The snowball had spiraled out of control into a wrecking ball. What was supposed to be a standard public hearing for the planning commission turned into a full house composed mostly of those opposed to the amendment.

North Bend may not be a large city – population of approximately 6,500 people – but it is not just a blip on the radar. The city is home to Nintendo North Bend, the main North American production facility and distribution center for the video game manufacturer.

North Bend also received some pop culture cred with David Lynch’s television series “Twin Peaks.” If you don’t know David Lynch’s work, it’s … umm … bizarre. Great show though. With that said, this truck parking situation in North Bend is much like David Lynch’s body of work – i.e., strange.

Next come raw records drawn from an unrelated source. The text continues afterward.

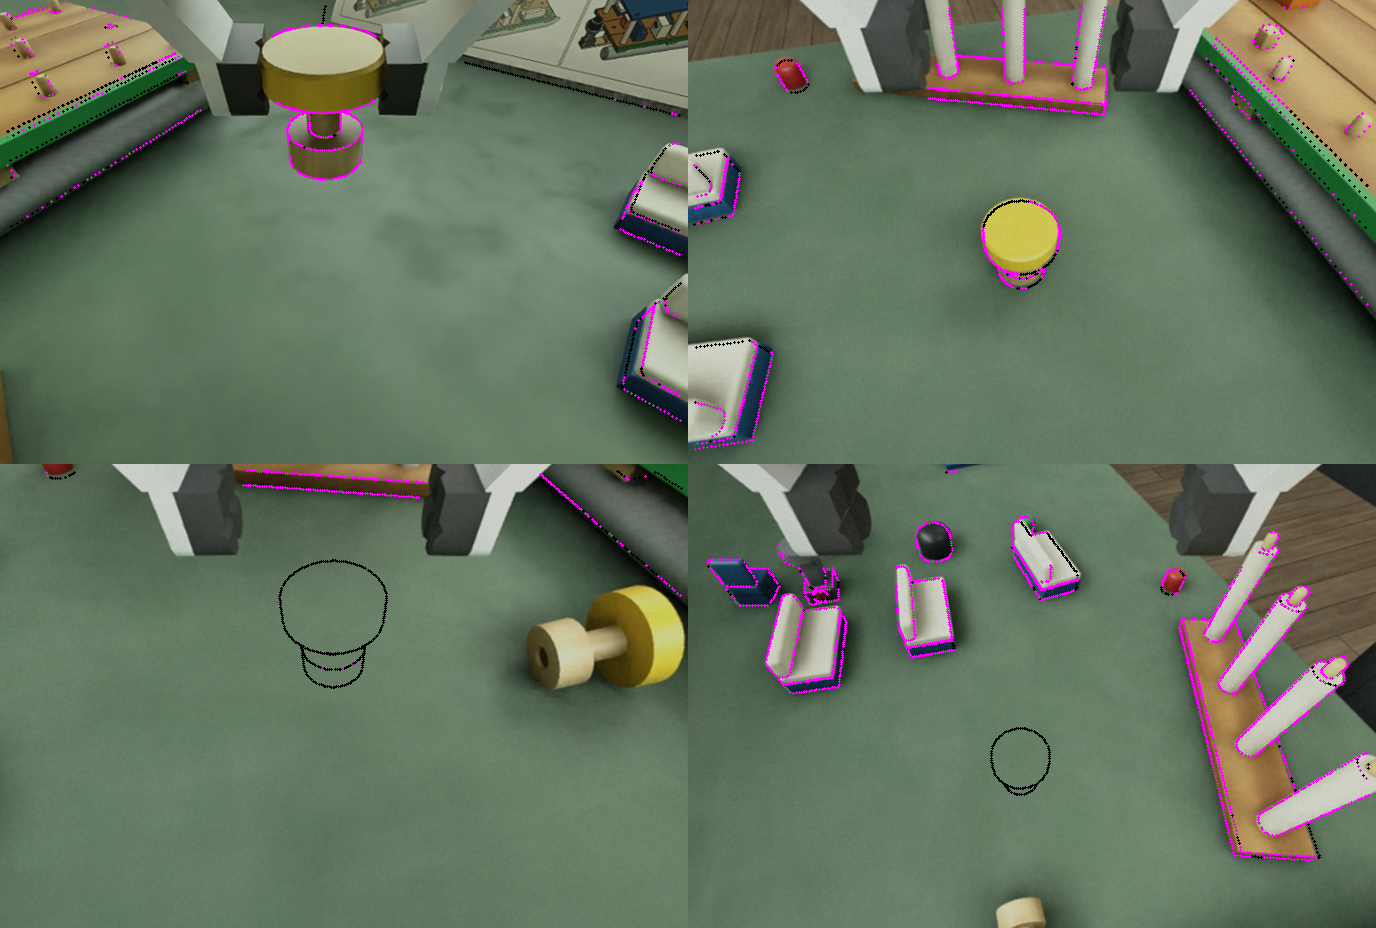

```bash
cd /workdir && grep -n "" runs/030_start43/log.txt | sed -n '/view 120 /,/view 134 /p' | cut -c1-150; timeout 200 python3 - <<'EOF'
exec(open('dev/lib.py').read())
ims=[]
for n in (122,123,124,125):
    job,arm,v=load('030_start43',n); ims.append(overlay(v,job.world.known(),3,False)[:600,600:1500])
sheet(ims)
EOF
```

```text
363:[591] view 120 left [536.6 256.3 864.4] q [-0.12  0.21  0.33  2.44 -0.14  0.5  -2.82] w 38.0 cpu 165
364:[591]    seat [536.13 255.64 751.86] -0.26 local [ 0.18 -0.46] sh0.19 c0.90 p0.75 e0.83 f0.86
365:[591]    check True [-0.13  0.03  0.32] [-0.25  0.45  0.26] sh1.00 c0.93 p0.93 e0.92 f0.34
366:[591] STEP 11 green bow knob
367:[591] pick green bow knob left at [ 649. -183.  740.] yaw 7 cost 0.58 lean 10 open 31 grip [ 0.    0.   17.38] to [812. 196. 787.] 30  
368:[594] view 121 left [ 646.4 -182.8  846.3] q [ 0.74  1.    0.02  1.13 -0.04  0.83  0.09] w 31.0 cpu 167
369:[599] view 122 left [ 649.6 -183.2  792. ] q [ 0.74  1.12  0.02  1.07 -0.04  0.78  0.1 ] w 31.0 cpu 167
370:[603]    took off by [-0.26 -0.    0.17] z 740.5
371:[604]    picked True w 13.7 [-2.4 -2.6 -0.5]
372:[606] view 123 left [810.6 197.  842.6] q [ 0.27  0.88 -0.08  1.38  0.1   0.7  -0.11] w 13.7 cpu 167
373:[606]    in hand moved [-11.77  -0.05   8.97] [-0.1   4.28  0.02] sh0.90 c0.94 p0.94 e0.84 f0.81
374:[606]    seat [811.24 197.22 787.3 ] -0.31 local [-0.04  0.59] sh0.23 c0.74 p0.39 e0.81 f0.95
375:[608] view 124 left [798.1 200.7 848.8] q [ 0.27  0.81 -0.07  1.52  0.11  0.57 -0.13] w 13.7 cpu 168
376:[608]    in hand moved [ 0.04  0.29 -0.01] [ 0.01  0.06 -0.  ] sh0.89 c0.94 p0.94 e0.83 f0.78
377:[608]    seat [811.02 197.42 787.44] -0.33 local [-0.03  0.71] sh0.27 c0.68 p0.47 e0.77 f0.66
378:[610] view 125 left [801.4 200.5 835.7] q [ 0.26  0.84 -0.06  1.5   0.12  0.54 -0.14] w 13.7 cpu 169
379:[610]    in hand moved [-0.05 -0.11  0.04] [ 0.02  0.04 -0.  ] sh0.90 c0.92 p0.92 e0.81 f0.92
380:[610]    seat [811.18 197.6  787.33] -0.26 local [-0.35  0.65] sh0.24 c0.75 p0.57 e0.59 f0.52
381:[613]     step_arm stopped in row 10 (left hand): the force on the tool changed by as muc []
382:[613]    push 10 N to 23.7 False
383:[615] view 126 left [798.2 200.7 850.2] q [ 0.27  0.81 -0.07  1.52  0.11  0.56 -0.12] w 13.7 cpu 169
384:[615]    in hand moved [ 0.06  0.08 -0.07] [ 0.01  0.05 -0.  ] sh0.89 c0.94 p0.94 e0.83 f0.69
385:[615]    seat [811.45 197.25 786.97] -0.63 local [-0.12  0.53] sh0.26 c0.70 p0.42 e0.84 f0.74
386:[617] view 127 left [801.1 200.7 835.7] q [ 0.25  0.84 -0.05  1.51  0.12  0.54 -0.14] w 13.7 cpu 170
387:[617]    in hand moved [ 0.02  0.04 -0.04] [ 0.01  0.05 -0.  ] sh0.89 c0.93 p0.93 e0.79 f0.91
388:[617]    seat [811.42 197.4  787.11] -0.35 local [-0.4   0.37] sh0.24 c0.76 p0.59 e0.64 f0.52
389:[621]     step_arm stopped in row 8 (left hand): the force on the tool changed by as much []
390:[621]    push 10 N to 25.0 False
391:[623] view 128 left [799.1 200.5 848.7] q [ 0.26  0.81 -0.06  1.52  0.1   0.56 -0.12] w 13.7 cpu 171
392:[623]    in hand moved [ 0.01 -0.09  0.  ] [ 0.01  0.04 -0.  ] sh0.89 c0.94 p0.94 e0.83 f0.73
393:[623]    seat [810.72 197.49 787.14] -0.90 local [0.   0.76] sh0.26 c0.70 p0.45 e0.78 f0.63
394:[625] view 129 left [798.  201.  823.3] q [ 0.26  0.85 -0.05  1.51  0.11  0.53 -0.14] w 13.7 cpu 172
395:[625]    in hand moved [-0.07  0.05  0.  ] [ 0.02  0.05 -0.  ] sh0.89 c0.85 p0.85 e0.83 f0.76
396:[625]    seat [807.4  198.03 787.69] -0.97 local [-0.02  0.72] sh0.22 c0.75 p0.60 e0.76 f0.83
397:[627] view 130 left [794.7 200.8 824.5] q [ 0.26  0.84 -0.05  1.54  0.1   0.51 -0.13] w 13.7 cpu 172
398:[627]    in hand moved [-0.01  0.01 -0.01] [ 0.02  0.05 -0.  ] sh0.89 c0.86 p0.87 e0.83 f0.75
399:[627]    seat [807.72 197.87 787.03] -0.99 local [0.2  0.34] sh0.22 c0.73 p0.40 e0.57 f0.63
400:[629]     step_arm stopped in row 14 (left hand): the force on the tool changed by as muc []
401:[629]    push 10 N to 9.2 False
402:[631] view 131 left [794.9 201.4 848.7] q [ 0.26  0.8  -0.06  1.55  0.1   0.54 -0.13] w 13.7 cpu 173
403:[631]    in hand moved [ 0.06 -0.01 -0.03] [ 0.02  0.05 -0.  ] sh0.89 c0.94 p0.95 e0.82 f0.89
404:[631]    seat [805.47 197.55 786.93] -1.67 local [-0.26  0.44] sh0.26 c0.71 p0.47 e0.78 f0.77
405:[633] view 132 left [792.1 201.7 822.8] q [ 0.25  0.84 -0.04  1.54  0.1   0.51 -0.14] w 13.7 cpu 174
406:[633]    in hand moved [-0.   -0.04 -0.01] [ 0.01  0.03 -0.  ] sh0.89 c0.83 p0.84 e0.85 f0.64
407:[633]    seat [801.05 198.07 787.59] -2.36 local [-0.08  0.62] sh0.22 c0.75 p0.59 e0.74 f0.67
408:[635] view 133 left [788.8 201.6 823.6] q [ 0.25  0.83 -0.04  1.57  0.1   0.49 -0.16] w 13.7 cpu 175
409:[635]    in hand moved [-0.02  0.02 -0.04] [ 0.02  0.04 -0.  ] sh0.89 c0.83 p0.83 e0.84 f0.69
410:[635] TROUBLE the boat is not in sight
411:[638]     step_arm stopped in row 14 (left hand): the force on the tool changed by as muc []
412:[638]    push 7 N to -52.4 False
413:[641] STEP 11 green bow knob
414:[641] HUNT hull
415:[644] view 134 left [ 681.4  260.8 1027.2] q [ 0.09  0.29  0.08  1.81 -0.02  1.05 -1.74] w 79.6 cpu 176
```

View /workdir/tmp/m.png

Potential for change is being felt by many. And it all began with one email sent by one person. The fight for more parking spaces near that section of I-90 is far from over, but with the vigilance of people like Joyce Hibma, a shift in momentum is a great start. Keep your eyes and ears open. We all have a lot of work to do, but don’t think your voice alone won’t spark change.

To quote a line from “Twin Peaks,” “I have no idea where this will lead us, but I have a definite feeling it will be a place both wonderful and strange.”